Psalm 60


This psalm of David speaks of a military defeat suffered by Israel. Although the historical background isn’t clear, 2 Samuel 8:1-8 records David’s victories over Philistia, Moab, and Syria. 2 Samuel 10:1-19 records David’s victories over Ammon and Syria. 1 Chronicles 18:11-13 records David’s victories over Edom, Moab, Ammon, Philistia, and Amalek.


‘For the director of music. To the tune of “The Lily of the Covenant.” A miktam of David. For teaching. When he fought Aram Naharaim and Aram Zobah, and when Joab returned and struck down twelve thousand Edomites in the Valley of Salt.’

Although the headings aren’t inspired by God, they are important because they give us some understanding about the Psalm and they help us to see why it was written. The headings usually tell us four things.

1. Who wrote them, probably wrote them or possibly wrote them.

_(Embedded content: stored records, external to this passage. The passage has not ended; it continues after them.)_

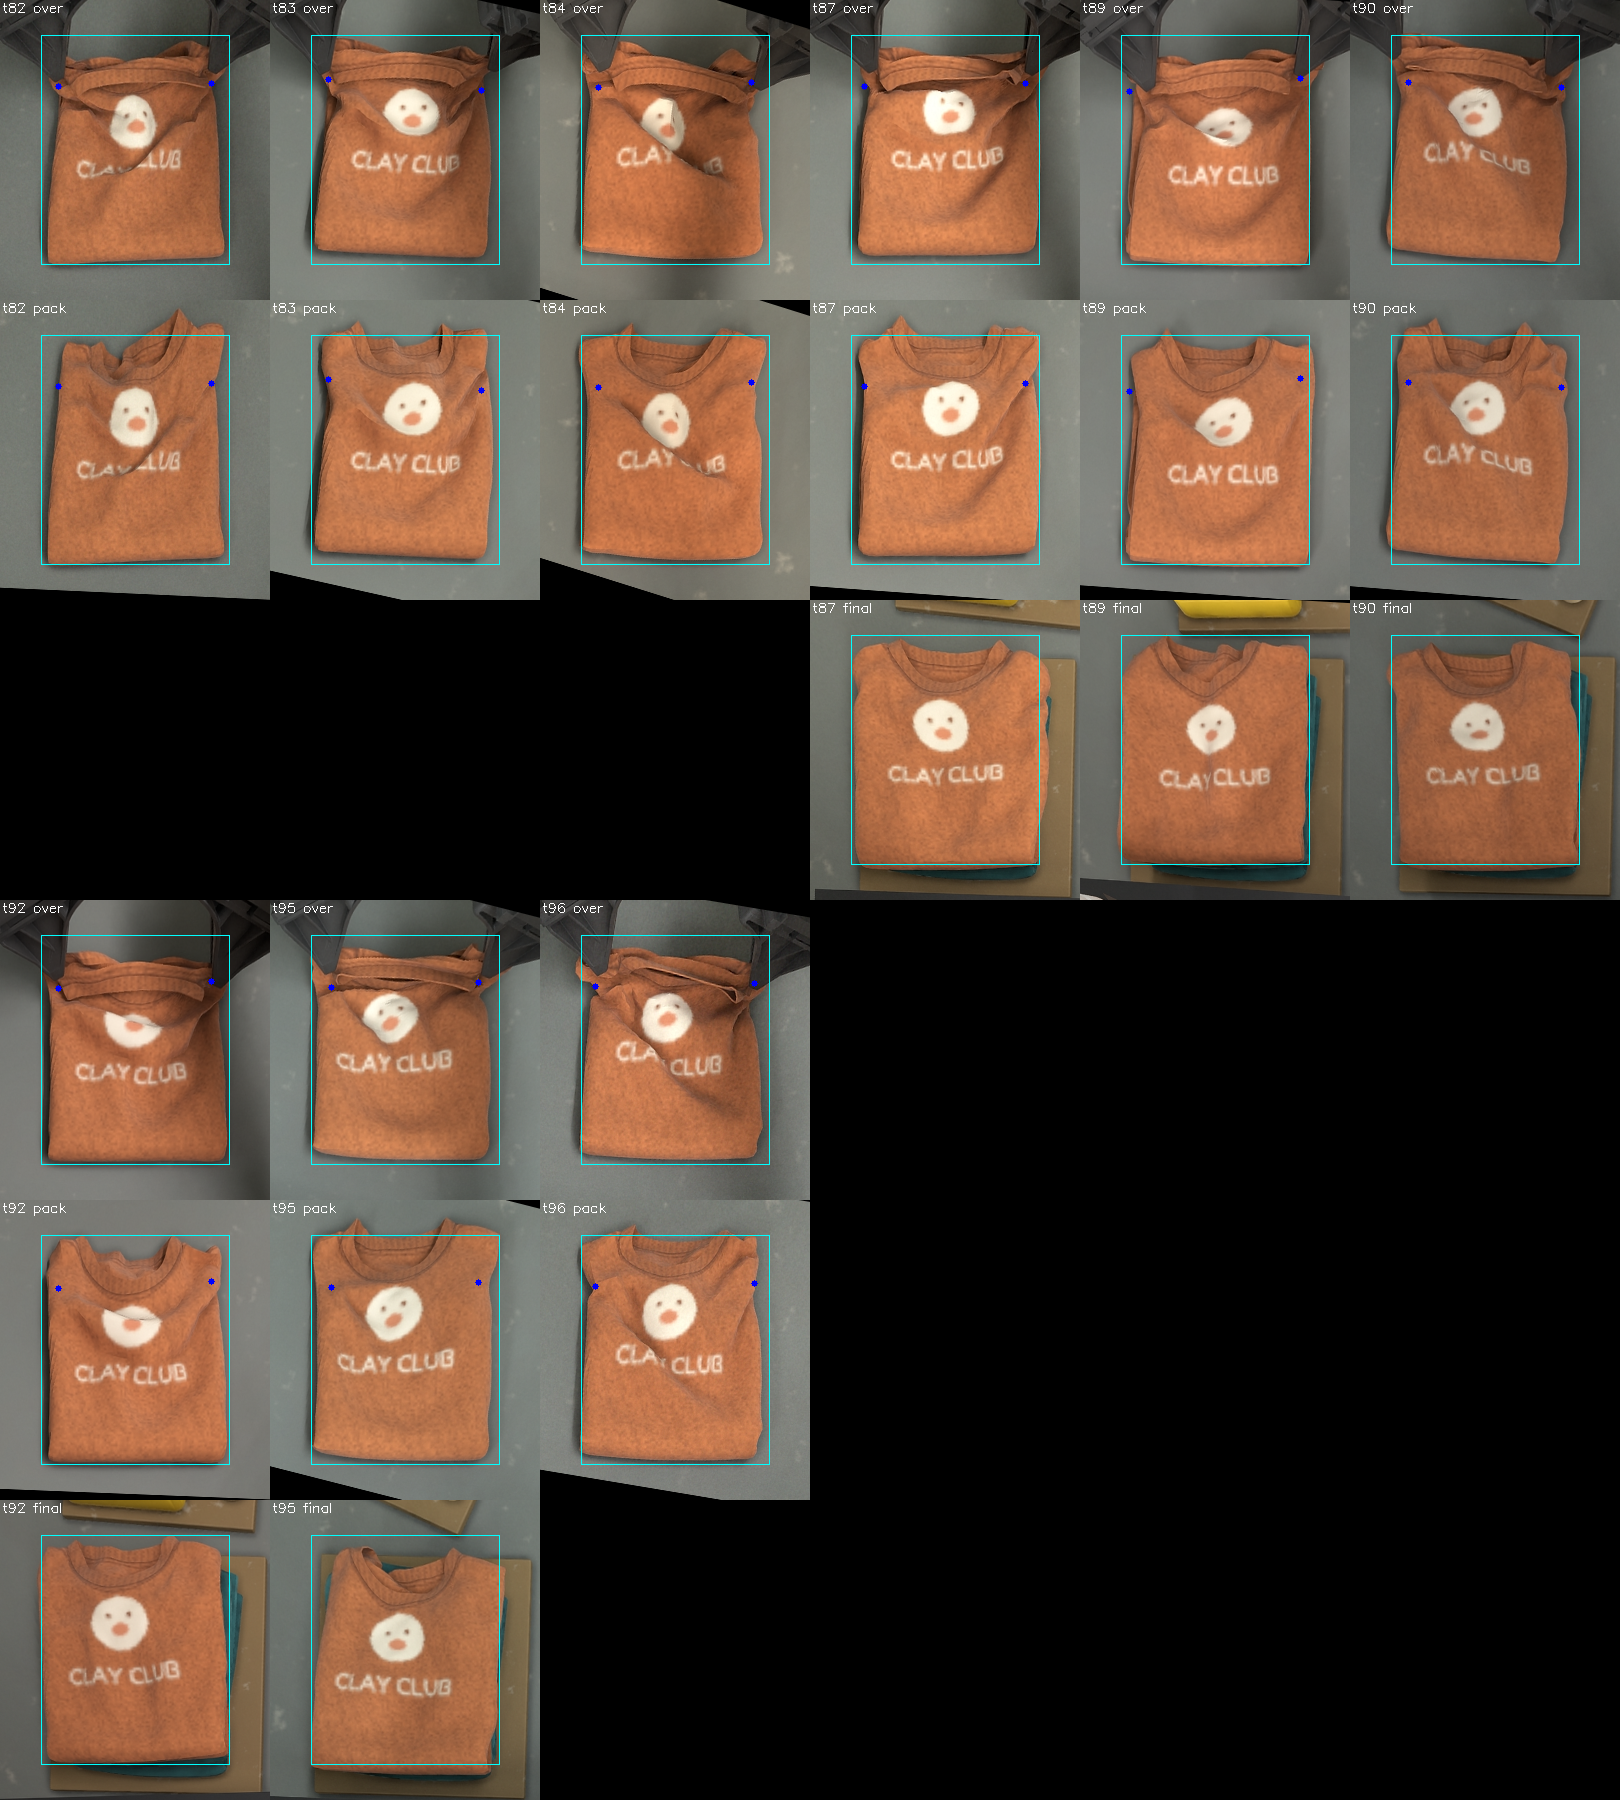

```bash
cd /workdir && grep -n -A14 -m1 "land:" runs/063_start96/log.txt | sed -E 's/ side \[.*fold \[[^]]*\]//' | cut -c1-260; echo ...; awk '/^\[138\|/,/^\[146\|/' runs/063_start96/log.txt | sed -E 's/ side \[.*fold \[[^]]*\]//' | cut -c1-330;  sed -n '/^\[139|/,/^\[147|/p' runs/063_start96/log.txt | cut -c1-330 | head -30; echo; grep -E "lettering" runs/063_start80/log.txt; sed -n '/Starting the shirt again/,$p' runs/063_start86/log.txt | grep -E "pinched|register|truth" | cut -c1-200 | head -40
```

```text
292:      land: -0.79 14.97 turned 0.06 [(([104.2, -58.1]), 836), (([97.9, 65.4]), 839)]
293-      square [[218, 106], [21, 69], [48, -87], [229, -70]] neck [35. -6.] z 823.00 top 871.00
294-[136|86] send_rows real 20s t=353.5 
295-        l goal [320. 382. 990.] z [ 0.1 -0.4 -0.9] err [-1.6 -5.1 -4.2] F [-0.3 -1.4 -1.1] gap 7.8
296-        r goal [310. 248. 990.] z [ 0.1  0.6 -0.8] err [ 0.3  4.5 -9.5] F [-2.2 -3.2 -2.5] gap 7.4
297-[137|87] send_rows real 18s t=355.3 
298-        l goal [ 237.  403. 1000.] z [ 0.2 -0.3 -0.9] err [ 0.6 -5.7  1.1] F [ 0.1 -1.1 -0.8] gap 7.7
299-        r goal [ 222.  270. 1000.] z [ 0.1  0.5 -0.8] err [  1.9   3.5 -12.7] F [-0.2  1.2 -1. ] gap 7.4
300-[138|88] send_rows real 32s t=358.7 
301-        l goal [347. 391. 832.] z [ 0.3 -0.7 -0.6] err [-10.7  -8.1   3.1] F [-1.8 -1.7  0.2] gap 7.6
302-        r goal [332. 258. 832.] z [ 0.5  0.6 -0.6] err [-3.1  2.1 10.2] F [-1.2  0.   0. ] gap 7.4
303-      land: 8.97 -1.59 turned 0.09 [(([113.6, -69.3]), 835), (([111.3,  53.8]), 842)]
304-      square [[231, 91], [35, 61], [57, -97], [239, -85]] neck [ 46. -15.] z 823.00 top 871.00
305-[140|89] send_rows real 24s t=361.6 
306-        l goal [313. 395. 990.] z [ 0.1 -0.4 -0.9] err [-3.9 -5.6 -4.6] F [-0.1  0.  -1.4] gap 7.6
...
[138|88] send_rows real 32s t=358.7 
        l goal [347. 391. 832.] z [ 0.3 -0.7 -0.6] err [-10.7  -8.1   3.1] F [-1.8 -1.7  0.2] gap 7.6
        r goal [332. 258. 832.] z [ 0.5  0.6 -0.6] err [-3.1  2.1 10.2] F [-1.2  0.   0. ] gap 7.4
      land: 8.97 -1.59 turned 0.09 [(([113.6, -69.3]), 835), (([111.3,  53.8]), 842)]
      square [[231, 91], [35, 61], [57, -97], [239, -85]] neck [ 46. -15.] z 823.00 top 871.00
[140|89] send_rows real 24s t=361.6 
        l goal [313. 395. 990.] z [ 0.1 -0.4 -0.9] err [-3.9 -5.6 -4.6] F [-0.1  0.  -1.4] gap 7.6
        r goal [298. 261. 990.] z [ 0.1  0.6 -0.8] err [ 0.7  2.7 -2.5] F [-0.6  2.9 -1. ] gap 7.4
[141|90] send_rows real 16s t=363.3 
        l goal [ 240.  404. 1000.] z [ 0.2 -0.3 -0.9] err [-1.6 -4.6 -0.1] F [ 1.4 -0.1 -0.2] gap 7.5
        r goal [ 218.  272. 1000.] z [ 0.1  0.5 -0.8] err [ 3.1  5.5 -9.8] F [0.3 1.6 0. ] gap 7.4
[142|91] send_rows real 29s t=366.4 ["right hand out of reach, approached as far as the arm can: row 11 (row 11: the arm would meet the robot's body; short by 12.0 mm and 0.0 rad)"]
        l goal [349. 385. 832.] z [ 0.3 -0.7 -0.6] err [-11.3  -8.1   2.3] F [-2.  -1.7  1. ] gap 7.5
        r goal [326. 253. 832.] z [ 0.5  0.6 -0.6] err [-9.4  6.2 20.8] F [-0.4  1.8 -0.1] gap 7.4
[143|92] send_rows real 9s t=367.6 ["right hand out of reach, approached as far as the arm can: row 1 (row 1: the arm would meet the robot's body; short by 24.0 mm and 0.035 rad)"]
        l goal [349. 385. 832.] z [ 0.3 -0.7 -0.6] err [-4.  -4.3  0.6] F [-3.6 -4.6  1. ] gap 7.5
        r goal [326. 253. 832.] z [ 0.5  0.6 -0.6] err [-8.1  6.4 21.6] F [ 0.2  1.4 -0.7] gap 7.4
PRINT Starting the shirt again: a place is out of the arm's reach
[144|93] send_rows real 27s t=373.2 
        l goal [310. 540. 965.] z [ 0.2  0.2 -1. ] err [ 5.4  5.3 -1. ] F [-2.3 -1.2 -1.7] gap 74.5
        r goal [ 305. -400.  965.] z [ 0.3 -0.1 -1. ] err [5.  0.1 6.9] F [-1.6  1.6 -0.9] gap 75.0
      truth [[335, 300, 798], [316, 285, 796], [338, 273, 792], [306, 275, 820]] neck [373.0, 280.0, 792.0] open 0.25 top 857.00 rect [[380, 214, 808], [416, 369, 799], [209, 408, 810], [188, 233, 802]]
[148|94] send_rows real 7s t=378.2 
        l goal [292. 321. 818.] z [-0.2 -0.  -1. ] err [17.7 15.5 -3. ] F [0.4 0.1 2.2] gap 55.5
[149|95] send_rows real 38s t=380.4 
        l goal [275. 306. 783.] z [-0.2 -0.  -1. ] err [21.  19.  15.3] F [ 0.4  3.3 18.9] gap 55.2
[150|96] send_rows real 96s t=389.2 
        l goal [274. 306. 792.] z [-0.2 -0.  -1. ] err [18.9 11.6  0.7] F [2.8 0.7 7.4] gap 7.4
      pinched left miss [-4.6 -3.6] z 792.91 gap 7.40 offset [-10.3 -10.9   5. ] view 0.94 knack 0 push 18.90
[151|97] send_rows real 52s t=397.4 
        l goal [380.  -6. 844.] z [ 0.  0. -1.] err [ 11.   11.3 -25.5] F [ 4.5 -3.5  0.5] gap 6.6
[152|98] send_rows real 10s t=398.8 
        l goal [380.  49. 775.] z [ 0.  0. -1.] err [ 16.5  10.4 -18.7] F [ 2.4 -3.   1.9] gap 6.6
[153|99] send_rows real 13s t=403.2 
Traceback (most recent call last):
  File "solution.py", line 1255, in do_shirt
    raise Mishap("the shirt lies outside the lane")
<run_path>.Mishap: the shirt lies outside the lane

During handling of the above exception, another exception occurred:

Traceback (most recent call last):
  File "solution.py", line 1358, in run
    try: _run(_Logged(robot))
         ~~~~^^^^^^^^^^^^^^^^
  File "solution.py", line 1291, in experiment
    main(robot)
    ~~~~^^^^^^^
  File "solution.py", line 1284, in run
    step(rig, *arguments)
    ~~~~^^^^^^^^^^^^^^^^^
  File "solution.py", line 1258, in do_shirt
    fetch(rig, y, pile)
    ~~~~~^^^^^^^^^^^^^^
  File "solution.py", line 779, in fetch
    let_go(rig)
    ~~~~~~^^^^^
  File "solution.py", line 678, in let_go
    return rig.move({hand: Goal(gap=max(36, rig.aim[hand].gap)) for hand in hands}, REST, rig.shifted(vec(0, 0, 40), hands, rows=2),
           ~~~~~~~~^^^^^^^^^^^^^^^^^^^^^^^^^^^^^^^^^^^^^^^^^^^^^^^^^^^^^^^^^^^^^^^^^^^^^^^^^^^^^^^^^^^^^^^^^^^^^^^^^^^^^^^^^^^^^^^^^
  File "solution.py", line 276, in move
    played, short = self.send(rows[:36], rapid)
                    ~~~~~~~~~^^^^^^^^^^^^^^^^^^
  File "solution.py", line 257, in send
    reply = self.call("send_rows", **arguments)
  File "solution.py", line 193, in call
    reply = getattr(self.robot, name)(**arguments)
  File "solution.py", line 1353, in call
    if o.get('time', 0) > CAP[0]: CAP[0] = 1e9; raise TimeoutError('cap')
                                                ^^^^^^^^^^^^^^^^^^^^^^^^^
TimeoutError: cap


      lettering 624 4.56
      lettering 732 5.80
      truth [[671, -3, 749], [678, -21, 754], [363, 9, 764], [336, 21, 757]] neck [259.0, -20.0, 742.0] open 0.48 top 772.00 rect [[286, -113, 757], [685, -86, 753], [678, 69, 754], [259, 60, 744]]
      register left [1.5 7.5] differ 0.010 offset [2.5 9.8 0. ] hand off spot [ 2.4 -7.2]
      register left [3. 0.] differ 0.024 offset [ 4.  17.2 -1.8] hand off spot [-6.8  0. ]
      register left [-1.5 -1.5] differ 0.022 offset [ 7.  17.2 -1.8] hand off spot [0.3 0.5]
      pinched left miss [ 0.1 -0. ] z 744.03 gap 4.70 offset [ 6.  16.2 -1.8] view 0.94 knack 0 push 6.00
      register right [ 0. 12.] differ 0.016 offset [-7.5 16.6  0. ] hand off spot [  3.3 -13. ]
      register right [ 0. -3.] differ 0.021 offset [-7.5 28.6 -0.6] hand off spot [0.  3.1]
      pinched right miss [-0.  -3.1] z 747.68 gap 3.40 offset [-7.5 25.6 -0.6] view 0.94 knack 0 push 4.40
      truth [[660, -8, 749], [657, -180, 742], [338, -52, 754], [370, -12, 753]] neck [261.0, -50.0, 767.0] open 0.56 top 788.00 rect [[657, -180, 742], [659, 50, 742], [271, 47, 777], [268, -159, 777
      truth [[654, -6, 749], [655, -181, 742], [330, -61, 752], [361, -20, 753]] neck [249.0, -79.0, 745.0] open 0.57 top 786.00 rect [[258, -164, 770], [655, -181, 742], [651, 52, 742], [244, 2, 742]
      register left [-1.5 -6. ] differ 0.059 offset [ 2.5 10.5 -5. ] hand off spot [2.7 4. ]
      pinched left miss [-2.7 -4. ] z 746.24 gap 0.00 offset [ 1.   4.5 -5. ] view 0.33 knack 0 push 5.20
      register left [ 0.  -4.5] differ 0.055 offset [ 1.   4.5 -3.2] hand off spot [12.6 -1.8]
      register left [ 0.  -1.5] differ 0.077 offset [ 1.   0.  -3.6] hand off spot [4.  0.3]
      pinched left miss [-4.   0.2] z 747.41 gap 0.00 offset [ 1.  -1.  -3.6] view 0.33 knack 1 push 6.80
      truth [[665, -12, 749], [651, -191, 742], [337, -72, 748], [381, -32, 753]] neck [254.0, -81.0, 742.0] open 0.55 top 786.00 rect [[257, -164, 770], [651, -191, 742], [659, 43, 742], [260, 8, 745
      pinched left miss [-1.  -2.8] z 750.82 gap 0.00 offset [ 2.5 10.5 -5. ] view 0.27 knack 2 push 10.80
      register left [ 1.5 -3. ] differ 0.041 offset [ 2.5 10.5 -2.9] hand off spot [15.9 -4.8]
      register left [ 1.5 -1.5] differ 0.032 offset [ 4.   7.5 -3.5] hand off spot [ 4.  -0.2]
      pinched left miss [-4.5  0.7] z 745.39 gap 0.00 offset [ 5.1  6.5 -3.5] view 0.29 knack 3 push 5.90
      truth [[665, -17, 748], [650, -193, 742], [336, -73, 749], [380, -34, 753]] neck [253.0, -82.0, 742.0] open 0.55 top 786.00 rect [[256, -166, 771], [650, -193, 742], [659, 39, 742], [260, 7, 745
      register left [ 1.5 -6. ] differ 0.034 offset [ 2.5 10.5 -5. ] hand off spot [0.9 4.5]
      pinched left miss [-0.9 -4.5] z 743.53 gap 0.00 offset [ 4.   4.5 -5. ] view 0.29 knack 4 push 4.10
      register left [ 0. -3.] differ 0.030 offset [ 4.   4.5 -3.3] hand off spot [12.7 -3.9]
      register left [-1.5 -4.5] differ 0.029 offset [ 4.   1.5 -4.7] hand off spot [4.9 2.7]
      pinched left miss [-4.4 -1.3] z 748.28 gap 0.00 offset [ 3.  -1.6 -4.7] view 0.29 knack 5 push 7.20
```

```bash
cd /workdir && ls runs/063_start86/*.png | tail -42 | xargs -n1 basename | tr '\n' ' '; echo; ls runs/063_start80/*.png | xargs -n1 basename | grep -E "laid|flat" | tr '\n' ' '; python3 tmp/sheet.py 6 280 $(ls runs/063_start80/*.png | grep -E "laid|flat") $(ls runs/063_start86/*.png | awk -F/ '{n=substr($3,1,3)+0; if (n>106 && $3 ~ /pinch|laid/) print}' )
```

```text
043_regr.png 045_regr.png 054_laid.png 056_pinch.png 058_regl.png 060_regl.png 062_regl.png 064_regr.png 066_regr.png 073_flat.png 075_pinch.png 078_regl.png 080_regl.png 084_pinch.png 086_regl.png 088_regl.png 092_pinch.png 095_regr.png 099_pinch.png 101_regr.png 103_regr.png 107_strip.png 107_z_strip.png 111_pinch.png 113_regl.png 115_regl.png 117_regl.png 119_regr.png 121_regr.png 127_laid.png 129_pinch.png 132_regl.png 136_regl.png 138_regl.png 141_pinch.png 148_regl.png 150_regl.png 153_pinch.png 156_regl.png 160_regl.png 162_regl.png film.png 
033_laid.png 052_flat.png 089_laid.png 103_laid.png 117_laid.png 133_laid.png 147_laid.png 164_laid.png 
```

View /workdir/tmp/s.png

2. Information about the historical background to the Psalm. Why it was written.

3. They tell us of the tune the Psalm was written to.

4. How it was used.

The heading tells us that this psalm of David for the director of music. Some commentators believe that ‘director or music’ is God Himself and others believe that it is a song leader who led choirs or musicians, 1 Chronicles 6:33 / 1 Chronicles 16:17 / 1 Chronicles 25:6.

The psalm was to be directed to the ‘tune of the lily of the Covenant’, no one knows what this tune was but it was to be used for teaching.

The word, ‘miktam’ means golden, hence why it’s often referred to as the ‘golden psalm’. However, there are others who believe that the word ‘miktam’ may have some musical meaning.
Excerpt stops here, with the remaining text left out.